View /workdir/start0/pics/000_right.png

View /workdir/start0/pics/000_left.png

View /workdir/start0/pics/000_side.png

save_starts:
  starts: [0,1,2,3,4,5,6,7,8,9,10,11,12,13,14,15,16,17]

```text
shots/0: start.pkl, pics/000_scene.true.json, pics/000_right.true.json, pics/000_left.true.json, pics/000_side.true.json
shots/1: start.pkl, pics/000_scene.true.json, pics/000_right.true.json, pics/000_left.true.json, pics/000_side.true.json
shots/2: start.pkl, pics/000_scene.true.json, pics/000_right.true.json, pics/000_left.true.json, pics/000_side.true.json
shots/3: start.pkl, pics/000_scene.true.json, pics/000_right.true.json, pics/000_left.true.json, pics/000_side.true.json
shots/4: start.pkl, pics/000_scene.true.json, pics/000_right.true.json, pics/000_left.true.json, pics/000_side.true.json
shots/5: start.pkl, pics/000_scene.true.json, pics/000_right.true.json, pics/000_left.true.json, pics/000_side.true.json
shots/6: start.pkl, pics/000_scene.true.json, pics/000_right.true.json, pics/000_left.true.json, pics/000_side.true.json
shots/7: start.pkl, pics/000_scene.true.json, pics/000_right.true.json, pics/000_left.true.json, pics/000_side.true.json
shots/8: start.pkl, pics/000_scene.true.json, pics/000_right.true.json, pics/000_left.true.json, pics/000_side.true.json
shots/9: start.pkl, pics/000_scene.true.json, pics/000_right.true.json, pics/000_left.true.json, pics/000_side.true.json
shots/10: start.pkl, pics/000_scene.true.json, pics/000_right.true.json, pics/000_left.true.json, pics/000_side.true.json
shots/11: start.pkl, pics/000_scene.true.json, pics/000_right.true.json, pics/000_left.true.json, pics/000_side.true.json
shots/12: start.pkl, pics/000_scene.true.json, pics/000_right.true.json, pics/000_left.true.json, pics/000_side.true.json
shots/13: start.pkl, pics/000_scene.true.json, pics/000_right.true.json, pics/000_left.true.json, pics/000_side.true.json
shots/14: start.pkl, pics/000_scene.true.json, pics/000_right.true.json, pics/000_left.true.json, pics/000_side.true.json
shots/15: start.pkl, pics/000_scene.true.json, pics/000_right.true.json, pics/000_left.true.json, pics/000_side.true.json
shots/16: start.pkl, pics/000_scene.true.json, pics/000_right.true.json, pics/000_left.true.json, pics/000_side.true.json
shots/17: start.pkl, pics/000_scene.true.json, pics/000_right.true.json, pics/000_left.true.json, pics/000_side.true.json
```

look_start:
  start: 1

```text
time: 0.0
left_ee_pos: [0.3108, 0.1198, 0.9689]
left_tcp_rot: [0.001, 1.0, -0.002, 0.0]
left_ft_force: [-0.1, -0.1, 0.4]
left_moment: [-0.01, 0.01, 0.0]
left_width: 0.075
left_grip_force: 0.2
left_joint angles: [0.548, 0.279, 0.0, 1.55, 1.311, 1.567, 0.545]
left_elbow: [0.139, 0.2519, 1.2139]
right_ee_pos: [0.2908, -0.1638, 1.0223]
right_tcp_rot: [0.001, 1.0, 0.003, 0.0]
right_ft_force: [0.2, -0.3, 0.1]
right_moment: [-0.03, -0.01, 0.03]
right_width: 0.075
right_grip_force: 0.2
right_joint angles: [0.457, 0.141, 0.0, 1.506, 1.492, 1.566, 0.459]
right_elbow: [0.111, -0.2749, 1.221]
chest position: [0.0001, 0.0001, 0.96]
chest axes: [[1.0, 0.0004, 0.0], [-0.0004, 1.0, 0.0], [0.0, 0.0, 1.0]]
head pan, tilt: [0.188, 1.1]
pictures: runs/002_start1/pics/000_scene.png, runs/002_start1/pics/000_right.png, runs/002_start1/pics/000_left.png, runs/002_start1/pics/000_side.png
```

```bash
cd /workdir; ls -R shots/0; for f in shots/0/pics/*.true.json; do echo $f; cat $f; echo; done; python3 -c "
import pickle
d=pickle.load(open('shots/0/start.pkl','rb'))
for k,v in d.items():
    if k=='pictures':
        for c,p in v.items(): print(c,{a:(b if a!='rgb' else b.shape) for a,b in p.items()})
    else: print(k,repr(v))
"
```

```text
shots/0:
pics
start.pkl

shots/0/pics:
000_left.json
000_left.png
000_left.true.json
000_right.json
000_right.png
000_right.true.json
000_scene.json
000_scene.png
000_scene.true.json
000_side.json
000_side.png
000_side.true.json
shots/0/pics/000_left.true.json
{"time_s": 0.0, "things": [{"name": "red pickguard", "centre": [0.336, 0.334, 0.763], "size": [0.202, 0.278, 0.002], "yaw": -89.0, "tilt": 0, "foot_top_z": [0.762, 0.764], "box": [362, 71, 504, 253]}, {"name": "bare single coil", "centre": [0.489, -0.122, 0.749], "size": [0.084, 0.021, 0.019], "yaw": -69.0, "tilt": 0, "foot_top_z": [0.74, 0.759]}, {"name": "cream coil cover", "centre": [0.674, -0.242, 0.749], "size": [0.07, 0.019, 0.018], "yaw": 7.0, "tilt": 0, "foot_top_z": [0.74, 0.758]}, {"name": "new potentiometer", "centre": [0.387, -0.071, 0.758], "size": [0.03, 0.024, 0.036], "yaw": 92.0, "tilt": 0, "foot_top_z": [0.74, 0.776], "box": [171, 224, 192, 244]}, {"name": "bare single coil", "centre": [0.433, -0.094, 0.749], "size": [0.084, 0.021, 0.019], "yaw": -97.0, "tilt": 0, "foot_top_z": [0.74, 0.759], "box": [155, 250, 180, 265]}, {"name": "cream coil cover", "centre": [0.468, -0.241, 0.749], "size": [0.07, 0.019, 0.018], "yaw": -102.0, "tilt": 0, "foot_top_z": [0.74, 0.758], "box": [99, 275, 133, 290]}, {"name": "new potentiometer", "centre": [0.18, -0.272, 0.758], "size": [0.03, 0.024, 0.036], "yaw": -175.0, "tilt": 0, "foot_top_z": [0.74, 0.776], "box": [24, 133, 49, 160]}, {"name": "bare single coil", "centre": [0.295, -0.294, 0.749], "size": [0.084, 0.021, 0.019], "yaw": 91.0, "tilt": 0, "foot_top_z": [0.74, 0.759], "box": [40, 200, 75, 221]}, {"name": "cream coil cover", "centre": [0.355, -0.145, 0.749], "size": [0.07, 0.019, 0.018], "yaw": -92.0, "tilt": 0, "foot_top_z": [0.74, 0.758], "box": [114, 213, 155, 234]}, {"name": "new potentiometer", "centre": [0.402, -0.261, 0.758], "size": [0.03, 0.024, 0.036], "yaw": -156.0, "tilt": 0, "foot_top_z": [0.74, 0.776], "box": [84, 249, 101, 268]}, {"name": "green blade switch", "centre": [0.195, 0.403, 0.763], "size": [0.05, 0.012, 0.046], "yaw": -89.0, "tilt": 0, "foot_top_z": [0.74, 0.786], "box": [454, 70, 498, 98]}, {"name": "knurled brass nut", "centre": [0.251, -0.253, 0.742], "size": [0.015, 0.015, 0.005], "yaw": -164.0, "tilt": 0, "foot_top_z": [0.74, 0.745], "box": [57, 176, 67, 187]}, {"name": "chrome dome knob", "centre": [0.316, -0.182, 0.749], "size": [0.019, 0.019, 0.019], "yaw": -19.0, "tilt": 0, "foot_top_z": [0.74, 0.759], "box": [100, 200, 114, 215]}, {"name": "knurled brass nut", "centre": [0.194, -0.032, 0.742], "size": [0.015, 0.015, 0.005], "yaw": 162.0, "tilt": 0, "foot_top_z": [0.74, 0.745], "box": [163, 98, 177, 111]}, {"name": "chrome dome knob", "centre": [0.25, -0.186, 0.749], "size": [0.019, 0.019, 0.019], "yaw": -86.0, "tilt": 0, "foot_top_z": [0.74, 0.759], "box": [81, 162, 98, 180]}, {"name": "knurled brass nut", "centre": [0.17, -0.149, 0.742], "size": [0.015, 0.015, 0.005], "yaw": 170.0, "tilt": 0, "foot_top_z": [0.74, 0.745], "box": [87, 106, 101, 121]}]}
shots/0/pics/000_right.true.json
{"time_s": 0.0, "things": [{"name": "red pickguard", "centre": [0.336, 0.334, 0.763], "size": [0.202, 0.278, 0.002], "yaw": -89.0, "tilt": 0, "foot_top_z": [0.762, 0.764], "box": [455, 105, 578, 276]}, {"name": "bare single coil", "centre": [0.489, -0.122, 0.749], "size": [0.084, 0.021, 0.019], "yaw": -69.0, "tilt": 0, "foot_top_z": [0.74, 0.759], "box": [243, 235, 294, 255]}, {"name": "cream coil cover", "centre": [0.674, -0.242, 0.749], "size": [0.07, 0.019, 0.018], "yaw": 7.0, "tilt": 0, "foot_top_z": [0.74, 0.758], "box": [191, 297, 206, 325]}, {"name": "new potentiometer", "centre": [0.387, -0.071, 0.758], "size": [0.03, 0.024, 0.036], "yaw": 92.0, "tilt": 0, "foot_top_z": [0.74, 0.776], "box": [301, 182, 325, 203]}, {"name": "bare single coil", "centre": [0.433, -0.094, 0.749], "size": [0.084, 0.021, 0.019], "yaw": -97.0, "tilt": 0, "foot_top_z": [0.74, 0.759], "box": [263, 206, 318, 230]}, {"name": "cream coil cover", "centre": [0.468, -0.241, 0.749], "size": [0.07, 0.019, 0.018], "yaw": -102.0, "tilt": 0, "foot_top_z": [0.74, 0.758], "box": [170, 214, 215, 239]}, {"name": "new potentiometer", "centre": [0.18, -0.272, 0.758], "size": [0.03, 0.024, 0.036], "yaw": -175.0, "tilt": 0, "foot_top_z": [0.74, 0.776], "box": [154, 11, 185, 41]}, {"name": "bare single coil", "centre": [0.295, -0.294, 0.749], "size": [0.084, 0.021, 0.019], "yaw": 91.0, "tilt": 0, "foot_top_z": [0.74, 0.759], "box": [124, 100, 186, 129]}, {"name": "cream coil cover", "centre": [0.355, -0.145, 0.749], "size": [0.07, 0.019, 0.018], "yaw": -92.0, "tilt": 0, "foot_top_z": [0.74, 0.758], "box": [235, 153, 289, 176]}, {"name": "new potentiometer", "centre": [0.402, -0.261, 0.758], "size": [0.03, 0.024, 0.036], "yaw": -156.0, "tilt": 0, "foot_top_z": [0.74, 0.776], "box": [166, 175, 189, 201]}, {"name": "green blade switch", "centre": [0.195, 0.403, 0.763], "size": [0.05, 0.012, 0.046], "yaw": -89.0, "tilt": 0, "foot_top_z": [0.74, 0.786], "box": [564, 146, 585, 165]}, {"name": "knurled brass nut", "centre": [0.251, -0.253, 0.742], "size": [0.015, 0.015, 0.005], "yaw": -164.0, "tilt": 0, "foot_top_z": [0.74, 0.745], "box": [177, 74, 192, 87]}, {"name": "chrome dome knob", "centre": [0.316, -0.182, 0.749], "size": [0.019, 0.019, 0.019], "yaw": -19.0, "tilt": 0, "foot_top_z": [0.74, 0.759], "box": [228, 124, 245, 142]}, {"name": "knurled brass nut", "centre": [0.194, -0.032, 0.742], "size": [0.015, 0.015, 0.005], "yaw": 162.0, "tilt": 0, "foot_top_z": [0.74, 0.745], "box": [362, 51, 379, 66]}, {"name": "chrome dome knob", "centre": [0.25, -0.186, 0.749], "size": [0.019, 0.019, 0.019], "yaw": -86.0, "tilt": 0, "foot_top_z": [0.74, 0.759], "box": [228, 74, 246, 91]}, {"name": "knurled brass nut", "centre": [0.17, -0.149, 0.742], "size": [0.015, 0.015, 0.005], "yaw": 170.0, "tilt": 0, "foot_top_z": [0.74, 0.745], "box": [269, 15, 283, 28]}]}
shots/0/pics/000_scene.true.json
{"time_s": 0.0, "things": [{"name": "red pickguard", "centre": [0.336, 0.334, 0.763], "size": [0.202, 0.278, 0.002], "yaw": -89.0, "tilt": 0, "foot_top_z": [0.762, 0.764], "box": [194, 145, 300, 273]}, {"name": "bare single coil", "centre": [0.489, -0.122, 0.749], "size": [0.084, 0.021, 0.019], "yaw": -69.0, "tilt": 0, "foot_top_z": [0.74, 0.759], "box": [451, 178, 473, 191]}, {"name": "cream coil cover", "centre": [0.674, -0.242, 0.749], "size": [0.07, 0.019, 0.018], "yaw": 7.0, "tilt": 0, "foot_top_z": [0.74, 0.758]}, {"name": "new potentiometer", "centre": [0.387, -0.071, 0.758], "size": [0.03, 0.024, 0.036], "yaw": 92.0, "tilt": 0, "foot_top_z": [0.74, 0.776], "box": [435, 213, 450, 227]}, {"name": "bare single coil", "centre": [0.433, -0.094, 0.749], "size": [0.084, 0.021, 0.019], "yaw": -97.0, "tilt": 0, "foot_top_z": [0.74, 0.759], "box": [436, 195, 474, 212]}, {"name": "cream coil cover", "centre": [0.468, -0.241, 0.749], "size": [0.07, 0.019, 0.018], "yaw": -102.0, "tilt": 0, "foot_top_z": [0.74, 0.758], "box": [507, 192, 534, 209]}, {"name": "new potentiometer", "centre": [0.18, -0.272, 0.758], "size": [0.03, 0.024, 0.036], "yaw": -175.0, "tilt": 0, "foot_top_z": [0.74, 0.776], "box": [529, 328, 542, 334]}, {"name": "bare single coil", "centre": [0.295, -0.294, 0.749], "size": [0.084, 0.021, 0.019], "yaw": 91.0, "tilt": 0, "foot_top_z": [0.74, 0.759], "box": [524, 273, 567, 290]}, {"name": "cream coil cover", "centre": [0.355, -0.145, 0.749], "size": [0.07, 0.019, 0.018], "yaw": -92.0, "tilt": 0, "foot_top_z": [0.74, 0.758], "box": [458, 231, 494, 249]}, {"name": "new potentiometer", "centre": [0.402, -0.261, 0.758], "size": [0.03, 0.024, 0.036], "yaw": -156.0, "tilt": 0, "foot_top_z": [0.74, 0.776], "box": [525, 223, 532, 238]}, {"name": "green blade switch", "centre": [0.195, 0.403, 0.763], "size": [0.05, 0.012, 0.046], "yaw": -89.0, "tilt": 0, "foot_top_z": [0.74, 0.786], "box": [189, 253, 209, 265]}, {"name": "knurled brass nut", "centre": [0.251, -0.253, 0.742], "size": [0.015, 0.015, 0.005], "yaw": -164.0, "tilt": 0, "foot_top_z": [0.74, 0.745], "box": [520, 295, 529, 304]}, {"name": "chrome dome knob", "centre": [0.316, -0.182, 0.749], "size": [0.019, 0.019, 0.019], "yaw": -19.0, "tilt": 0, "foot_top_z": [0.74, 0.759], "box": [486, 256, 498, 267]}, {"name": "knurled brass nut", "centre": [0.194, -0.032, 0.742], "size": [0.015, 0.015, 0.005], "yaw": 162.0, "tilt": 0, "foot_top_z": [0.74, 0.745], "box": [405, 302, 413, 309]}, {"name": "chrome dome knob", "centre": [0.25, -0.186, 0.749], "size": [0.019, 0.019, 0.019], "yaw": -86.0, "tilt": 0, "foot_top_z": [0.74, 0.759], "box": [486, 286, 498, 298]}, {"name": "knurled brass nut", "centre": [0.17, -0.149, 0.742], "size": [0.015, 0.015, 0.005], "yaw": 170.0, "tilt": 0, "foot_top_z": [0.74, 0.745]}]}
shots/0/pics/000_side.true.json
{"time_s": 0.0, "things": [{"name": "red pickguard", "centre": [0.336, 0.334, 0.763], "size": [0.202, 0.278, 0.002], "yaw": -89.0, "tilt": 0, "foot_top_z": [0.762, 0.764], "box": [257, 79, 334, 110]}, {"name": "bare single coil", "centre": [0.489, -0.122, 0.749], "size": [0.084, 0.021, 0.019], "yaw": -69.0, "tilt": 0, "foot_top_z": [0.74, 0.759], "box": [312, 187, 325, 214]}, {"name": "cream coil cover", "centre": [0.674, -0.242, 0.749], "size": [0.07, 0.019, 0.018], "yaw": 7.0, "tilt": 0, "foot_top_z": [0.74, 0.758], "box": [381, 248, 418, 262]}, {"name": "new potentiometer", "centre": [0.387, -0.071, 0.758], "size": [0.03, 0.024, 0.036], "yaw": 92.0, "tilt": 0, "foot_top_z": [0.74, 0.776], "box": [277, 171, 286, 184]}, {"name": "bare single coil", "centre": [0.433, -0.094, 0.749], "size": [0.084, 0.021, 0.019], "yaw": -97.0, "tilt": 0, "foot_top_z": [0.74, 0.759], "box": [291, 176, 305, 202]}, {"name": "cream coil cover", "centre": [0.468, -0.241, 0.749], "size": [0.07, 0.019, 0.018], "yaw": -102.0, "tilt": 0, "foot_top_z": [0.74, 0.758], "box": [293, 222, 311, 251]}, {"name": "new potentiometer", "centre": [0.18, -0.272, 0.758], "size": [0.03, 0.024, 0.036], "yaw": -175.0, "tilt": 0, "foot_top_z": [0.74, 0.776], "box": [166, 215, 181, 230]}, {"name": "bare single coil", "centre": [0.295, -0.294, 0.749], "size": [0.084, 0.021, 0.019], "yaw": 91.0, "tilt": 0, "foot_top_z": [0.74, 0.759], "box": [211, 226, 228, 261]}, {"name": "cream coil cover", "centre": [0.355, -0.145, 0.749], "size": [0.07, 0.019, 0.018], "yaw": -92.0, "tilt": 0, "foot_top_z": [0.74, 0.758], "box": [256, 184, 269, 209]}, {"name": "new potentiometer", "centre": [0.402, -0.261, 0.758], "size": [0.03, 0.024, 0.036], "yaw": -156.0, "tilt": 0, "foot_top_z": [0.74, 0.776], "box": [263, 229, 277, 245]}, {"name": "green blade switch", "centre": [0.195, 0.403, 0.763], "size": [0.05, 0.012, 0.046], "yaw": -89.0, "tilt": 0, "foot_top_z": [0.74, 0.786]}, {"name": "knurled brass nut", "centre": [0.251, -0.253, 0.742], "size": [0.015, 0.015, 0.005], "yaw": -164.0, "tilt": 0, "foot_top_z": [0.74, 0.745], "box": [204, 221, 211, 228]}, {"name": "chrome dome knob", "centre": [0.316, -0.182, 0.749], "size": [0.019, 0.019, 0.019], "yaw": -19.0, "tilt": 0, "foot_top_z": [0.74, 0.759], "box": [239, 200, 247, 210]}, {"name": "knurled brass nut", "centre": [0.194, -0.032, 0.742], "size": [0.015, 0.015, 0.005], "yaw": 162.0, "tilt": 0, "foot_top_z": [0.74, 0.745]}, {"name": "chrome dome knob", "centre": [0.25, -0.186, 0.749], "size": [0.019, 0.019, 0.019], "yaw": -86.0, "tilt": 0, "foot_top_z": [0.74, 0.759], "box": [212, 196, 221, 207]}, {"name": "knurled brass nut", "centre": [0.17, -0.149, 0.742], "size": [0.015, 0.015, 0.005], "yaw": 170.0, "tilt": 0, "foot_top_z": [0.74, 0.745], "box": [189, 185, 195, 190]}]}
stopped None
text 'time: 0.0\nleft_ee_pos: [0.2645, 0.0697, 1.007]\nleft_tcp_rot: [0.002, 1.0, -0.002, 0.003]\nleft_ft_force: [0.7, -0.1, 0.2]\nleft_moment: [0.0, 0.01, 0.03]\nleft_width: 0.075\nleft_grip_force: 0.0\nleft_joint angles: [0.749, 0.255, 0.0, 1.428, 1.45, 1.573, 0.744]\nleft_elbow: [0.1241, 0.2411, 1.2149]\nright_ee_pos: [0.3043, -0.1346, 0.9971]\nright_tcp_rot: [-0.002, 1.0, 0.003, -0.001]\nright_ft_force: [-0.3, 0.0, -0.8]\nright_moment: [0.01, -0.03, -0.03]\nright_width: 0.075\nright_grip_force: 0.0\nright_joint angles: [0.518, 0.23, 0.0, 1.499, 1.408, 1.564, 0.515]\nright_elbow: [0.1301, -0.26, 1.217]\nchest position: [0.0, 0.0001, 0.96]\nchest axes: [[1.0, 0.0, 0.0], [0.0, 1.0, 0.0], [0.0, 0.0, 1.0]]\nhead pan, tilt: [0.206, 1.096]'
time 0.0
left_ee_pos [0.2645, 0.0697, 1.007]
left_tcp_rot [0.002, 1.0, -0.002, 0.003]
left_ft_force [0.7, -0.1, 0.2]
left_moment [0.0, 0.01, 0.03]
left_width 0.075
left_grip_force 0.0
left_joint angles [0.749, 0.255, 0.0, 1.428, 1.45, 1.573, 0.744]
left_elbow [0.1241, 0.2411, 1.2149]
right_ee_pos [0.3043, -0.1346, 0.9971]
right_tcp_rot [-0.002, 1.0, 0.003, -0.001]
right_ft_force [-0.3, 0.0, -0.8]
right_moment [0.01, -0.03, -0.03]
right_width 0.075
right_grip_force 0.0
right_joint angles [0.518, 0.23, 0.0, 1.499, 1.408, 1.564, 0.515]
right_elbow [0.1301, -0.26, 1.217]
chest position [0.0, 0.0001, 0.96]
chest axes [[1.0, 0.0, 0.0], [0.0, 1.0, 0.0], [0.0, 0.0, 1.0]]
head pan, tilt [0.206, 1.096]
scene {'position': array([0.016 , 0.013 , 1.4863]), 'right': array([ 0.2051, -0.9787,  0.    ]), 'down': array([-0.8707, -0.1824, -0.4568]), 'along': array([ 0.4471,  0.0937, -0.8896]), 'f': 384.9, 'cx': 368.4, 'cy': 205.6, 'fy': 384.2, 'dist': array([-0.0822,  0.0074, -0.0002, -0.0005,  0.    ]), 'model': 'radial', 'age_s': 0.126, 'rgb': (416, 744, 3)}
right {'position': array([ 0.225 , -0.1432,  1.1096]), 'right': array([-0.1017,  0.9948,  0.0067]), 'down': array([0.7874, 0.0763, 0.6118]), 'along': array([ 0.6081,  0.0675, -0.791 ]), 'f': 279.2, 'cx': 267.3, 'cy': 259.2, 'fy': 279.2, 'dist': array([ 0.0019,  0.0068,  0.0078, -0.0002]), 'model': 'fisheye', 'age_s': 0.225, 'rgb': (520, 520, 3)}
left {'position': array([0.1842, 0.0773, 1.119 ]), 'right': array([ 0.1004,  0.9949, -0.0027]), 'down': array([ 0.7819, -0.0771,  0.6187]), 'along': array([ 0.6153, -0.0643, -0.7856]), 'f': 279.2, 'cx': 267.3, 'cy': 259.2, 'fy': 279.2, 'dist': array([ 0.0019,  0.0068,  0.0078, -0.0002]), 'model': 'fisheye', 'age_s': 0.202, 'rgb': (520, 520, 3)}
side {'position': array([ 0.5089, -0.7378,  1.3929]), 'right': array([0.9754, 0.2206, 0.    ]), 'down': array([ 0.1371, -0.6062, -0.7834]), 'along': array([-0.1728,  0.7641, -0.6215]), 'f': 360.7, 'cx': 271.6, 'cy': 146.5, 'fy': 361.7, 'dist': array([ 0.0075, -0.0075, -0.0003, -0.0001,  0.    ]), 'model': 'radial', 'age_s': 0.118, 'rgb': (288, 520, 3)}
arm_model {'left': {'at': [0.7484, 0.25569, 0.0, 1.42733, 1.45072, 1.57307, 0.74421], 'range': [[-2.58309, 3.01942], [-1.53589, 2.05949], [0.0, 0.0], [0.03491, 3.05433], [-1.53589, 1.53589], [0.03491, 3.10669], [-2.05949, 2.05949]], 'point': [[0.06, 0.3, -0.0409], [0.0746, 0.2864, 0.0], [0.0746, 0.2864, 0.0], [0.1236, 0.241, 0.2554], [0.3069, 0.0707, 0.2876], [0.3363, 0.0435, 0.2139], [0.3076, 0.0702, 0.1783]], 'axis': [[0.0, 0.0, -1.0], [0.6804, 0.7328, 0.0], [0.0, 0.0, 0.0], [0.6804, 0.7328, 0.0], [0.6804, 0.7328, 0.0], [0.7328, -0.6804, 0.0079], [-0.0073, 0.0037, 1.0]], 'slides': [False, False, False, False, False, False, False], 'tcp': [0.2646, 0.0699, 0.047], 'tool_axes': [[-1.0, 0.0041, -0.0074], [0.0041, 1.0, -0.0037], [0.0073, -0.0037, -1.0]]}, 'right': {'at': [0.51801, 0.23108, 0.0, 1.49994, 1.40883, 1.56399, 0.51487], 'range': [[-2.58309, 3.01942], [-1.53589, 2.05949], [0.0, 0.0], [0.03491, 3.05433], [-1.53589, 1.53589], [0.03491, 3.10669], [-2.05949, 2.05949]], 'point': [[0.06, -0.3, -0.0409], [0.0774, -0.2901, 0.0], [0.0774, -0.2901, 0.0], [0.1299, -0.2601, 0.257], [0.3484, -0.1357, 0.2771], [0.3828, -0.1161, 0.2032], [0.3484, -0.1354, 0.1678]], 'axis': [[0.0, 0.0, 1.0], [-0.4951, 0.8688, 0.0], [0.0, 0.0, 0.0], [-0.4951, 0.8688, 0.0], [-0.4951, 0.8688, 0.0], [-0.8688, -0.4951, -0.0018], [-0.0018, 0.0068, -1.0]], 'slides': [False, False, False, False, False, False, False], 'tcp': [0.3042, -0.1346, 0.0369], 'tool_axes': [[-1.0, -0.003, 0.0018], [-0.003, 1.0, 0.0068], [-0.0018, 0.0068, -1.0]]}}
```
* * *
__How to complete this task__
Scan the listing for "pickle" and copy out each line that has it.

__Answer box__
import pickle
d=pickle.load(open('shots/0/start.pkl','rb'))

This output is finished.